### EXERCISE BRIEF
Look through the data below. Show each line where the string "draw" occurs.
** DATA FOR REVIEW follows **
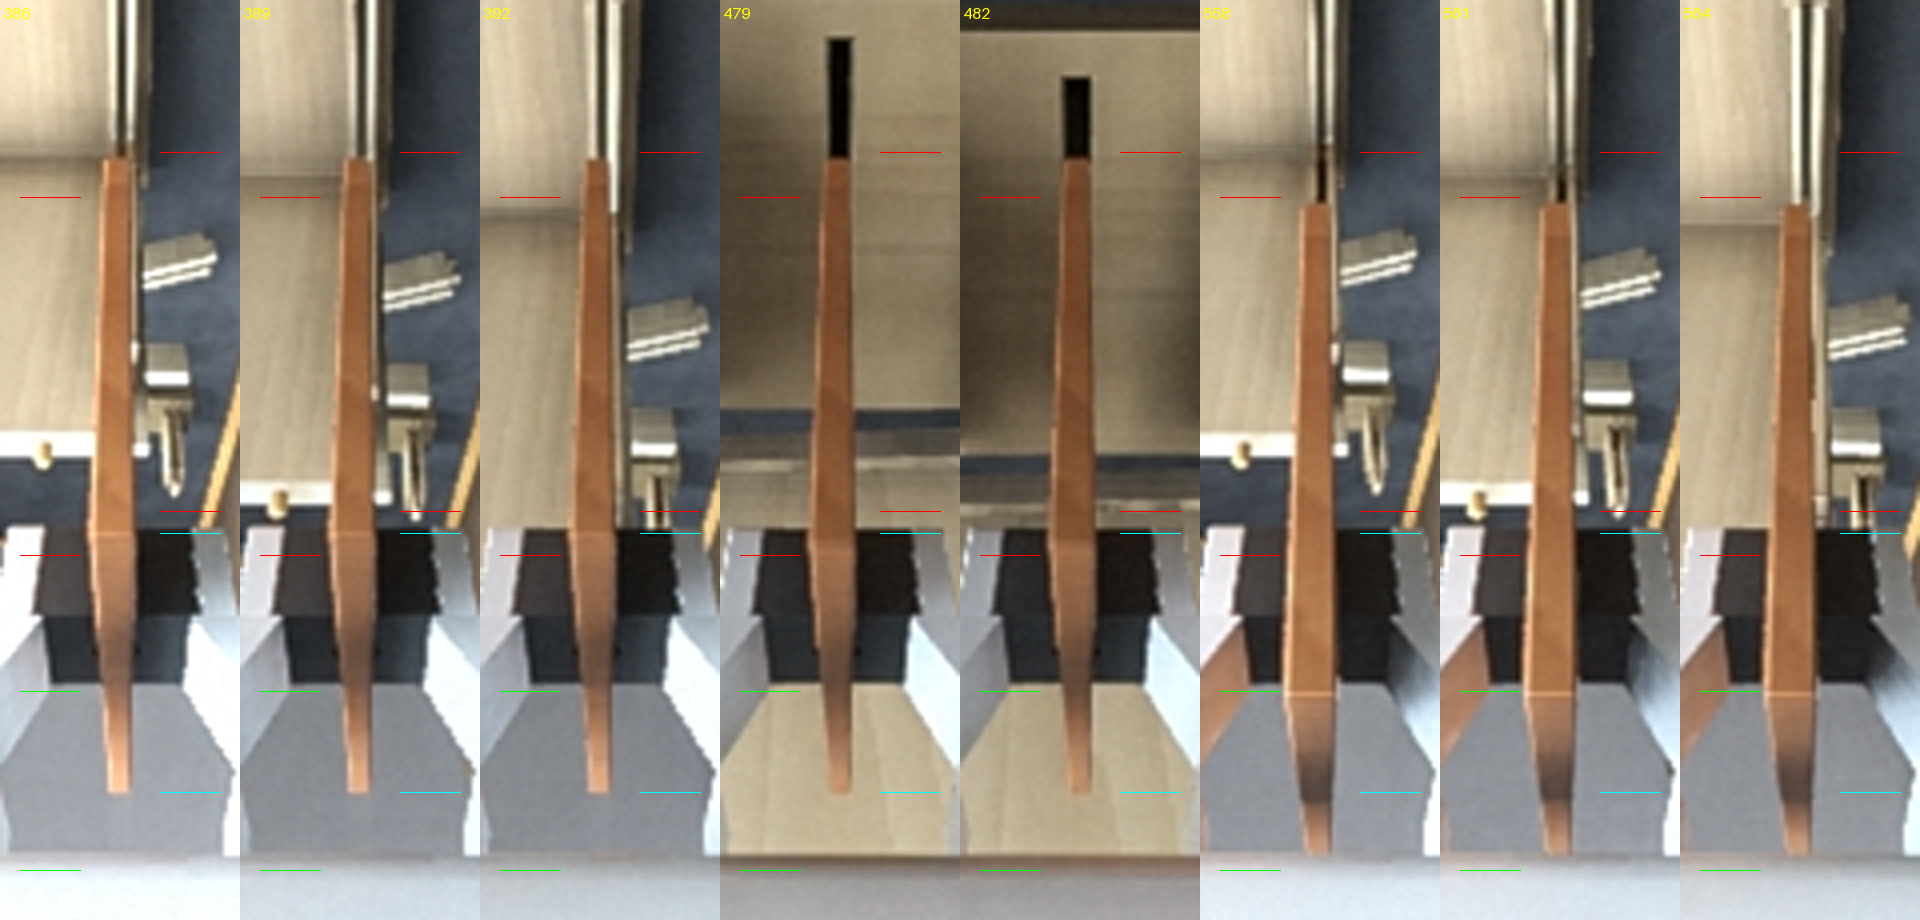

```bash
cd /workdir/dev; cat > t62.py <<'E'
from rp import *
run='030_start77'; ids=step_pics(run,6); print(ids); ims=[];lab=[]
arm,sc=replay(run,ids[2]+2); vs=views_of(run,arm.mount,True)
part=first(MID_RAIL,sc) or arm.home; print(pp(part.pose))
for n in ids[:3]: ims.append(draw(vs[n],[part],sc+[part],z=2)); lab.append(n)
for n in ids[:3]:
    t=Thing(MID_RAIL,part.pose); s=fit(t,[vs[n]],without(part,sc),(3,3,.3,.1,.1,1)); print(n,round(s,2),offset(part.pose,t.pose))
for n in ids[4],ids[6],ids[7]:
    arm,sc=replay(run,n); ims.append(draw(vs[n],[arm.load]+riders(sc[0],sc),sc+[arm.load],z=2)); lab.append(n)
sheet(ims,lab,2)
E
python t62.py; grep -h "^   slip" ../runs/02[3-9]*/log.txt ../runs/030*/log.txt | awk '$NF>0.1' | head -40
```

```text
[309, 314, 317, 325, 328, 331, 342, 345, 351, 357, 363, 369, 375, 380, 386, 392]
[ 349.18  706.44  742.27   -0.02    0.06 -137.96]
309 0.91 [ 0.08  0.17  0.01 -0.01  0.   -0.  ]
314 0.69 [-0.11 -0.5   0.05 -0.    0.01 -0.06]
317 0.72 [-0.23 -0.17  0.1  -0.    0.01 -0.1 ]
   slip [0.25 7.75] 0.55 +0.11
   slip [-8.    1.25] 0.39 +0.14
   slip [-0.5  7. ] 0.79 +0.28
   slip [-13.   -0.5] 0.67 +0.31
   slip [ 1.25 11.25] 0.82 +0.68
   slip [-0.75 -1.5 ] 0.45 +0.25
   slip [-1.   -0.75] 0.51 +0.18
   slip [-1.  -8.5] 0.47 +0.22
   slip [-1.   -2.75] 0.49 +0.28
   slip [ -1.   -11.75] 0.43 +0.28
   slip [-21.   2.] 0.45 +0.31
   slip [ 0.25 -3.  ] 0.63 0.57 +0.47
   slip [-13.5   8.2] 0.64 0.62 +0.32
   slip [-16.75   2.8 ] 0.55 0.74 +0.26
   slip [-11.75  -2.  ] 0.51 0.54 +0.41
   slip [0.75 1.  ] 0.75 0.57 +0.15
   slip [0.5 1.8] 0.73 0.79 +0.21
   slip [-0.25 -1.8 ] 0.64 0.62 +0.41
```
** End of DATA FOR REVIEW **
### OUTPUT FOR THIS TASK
for n in ids[:3]: ims.append(draw(vs[n],[part],sc+[part],z=2)); lab.append(n)
    arm,sc=replay(run,n); ims.append(draw(vs[n],[arm.load]+riders(sc[0],sc),sc+[arm.load],z=2)); lab.append(n)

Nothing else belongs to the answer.